By Douglas G. Burnette, Jr., M.D., CFP® | October 24, 2012

I always marveled at my grandmother’s life. Born in the year of the Wright brothers first flight at Kitty Hawk, she lived to see men walking on the moon. My radiology life has similarly spanned an amazing period of development. It began when I looked at the bones of my feet on a greenish screen while being fitted for shoes as a child.

My career in radiology began in the late 1970s at the Naval Hospital at Bethesda. Film screen, mirror optics, dictation belts, articulated arm B-mode ultrasound, Pantopaque myelography, lymphangiography, and vessel-searing ionic contrast arteriography were the standards of the day. Post Thorotrast injection films and yellowed films diagnostic of some manifestation of syphilis were “Aunt Minnies” in our teaching file. I helped perform the last pneumoencephalogram performed at Bethesda. (That was one procedure I immediately added to my list of procedures I never wanted to have performed on me.) I remember early, water bag head only CT scans and 25-second, rotate-and-translate CT scans that required near general anesthesia to be useful.

(MORE: The Invisible Gorilla in the Room)

There was a fascinating exhibit at an RSNA meeting in Chicago that demonstrated incredible anatomic detail. This interesting imaging technique was called Zeugmatography. A footnote suggested changing the name to Nuclear Magnetic Resonance or NMR. An even smaller footnote admitted that the images actually were made from cadavers and took 24 hours to generate. The authors conceded that this modality would likely never become clinically useful.

Now we have multi-slice CT scanners fast enough to freeze the motion of the heart and depict the anatomy of the coronary arteries or scan the body in a single breath hold. Scans can easily be generated faster than they can be interpreted. Instead of reading hundreds of images a day on viewboxes, we are reading thousands on computer monitors. Ultrasounds actually resemble human anatomical structures instead of a sonar man’s view of the ocean floor. And of course, NMR has been renamed MRI and is a premier imaging modality.

No more waits for transcription to pick up your tapes, peck away at their typewriter, and return you a report for your review and initials. We are now our own transcriptionists with the spoken words appearing on a monitor as they are uttered.

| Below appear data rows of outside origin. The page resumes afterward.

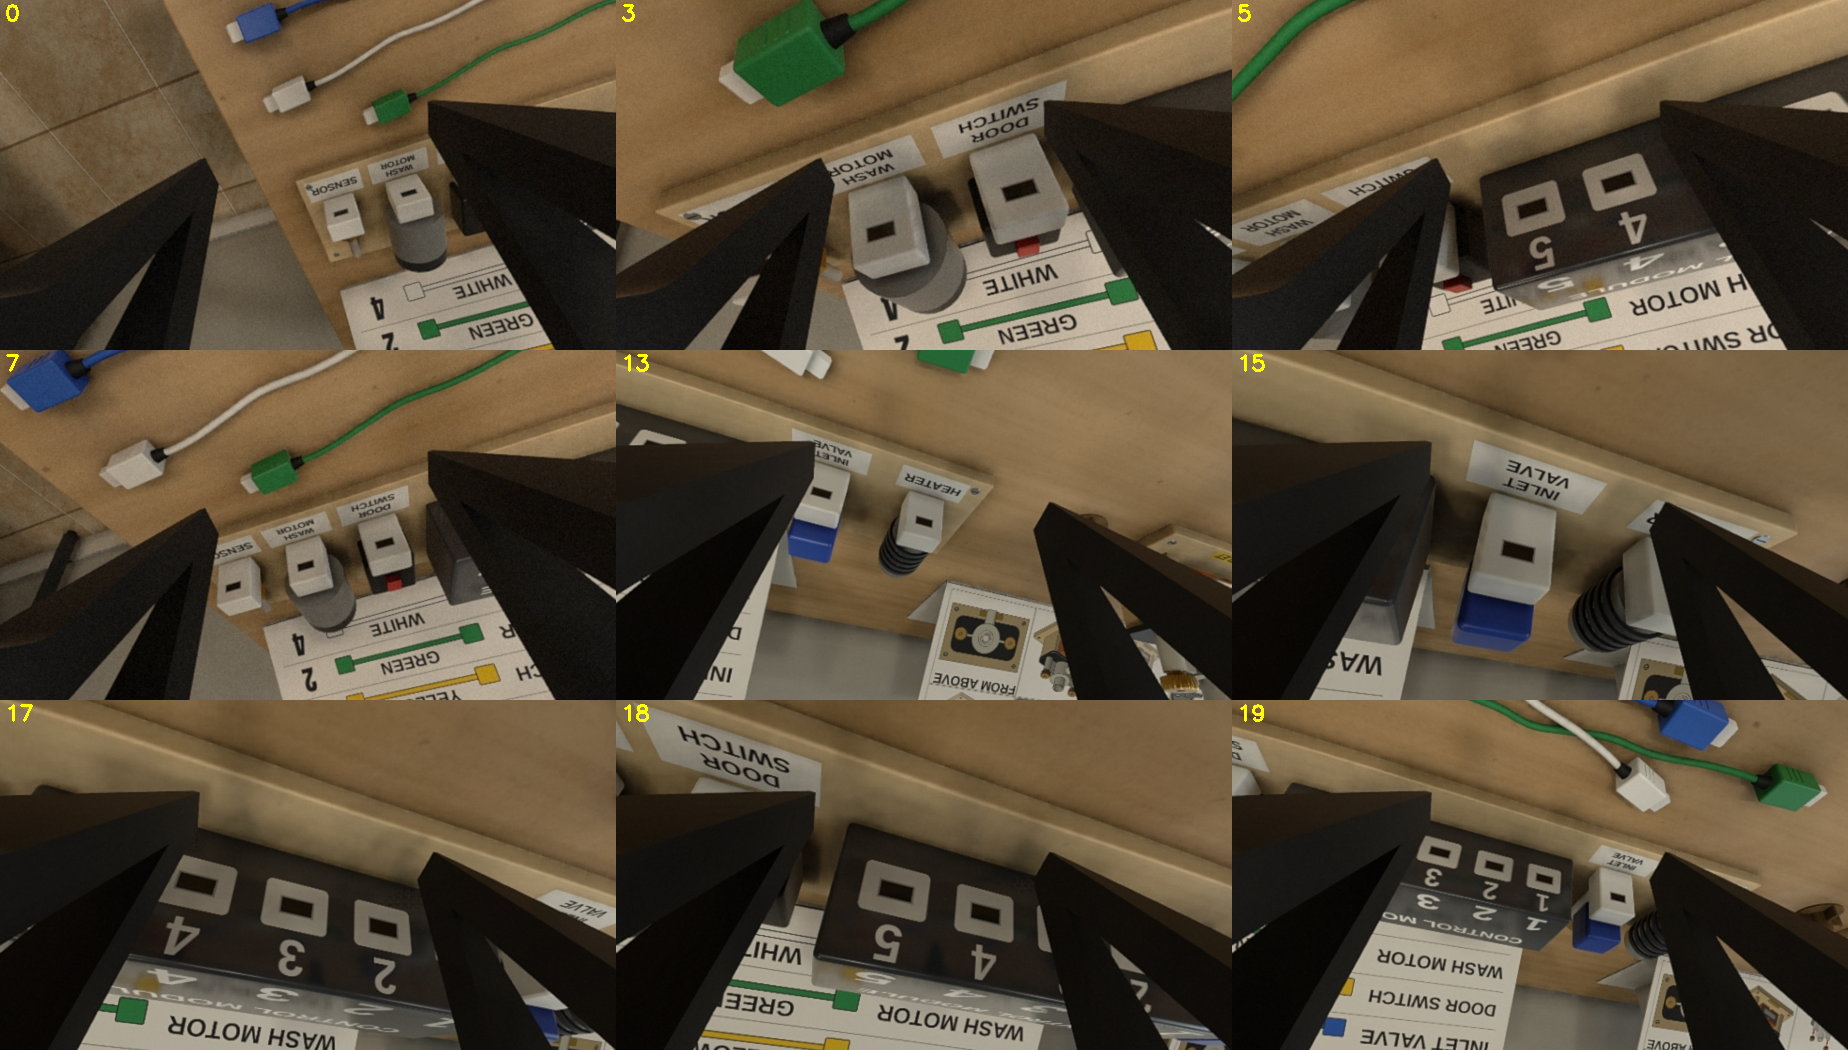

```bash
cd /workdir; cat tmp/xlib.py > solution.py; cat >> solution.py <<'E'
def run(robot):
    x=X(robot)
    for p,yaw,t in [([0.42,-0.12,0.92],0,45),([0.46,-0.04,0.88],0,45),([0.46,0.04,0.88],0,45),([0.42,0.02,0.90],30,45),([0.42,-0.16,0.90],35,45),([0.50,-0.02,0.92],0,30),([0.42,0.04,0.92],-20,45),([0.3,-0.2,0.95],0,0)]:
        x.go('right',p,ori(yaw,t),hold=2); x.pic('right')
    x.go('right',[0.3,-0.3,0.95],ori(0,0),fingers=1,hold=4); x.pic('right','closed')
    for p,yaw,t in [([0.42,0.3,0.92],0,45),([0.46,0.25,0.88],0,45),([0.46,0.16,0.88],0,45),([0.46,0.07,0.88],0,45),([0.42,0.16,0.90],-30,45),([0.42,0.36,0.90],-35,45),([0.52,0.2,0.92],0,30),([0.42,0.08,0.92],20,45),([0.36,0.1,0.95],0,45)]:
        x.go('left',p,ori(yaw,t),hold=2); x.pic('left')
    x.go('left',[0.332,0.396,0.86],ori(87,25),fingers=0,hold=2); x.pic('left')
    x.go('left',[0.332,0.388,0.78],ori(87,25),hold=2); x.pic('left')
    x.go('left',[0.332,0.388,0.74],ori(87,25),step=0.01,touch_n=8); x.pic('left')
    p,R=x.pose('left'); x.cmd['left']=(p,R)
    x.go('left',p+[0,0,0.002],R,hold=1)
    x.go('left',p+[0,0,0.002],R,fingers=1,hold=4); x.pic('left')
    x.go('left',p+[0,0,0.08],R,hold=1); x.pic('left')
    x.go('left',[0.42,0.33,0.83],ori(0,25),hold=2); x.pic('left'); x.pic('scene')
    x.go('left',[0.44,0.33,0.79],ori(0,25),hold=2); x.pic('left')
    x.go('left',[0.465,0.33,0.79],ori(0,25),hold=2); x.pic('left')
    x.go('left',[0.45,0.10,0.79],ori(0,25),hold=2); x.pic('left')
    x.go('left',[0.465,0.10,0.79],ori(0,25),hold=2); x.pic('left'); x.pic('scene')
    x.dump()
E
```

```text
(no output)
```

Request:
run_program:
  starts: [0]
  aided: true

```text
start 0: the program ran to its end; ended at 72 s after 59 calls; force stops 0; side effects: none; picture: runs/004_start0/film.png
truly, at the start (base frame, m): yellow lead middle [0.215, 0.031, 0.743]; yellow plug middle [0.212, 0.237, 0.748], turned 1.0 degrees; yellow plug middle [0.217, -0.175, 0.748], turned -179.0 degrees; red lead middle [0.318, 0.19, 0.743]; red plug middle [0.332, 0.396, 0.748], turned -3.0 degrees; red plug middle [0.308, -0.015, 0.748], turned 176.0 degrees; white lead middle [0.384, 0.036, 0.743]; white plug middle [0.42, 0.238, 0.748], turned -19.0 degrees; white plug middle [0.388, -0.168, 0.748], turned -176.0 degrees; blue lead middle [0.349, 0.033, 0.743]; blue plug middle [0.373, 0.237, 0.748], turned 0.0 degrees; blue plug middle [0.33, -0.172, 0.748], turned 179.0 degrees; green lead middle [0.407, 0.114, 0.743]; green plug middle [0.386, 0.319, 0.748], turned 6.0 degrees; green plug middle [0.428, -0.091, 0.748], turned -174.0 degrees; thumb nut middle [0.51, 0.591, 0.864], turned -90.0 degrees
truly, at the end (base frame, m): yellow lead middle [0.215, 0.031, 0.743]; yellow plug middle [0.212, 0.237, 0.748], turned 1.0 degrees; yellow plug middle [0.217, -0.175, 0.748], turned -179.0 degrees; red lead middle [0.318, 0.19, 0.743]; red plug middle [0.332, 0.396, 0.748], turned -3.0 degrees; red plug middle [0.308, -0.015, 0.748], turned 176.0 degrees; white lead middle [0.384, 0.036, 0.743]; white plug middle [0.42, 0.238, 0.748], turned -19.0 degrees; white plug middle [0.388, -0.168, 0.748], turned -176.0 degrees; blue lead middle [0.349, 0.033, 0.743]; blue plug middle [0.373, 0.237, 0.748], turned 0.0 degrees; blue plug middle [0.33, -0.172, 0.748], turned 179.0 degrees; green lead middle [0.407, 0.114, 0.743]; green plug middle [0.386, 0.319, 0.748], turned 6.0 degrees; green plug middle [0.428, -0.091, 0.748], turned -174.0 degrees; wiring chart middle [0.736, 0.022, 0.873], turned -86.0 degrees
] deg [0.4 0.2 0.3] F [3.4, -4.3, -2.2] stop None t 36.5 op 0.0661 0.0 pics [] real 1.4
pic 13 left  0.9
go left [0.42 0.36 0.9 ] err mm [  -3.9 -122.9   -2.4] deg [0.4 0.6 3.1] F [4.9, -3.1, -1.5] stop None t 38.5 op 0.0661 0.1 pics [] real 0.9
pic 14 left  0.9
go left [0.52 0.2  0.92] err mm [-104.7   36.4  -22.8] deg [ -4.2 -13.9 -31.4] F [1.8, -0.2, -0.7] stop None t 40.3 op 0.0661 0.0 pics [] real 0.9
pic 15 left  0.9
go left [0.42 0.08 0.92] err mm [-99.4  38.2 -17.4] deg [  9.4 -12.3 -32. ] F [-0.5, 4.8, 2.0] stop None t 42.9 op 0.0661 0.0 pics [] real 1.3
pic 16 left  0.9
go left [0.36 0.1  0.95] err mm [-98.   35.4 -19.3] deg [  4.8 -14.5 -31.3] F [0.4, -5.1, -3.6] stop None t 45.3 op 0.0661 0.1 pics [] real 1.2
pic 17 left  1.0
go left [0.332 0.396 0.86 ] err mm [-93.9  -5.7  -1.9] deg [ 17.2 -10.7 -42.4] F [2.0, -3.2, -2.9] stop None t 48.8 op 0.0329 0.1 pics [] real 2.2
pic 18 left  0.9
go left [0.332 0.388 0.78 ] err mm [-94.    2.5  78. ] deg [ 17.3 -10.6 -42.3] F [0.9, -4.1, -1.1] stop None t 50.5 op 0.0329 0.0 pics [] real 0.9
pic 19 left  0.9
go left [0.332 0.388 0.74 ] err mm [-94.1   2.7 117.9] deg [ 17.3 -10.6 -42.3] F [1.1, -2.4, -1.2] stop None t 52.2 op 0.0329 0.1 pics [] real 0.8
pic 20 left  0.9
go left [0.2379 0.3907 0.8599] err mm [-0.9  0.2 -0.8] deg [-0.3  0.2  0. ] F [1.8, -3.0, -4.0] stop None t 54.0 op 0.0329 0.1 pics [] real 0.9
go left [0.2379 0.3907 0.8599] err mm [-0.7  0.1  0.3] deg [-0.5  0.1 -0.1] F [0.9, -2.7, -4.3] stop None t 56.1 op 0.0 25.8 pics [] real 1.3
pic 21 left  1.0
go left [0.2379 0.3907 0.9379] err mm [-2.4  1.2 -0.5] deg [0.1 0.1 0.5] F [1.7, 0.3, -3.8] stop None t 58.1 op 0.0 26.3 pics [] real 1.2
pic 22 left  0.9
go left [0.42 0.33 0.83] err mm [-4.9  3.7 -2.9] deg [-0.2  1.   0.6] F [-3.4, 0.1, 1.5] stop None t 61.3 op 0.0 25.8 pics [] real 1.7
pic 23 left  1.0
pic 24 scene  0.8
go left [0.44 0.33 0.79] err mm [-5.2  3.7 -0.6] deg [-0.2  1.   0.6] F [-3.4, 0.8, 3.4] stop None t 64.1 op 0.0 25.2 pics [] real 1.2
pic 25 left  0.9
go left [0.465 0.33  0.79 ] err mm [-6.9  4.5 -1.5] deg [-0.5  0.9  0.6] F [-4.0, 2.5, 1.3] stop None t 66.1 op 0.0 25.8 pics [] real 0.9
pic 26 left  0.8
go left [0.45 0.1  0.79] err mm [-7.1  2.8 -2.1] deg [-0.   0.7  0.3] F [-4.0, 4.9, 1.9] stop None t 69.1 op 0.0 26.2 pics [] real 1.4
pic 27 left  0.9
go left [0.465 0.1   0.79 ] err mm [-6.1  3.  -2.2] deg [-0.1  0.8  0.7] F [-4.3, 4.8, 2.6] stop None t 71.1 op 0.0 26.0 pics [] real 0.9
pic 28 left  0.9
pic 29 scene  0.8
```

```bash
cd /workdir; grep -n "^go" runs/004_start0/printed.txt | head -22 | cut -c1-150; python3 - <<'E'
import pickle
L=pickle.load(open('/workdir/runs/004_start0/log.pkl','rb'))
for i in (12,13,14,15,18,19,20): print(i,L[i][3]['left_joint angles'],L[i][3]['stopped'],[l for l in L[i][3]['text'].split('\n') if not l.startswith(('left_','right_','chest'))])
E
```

Instead of handwritten preliminary reports, our referring physicians get computer generated final reports. There was a time when you could get enough sleep on call to be functional the following morning. Now we pay a stranger more than we are reimbursed to generate preliminary reports at night so we can get a few hours of sleep.

In our community, we no longer do arteriography. We lost that to the cardiologists just like we lost the nuclear heart studies to them. In the digital age, it is easy to distribute the images to far flung sites for interpretation. Hospital CEOs believe they can decide who reads what and don’t hesitate to allow non-radiologists to interpret what was formerly a radiology study. It definitely isn’t my grandmother’s radiology. I’m just afraid there might not be a granddaughter’s radiology.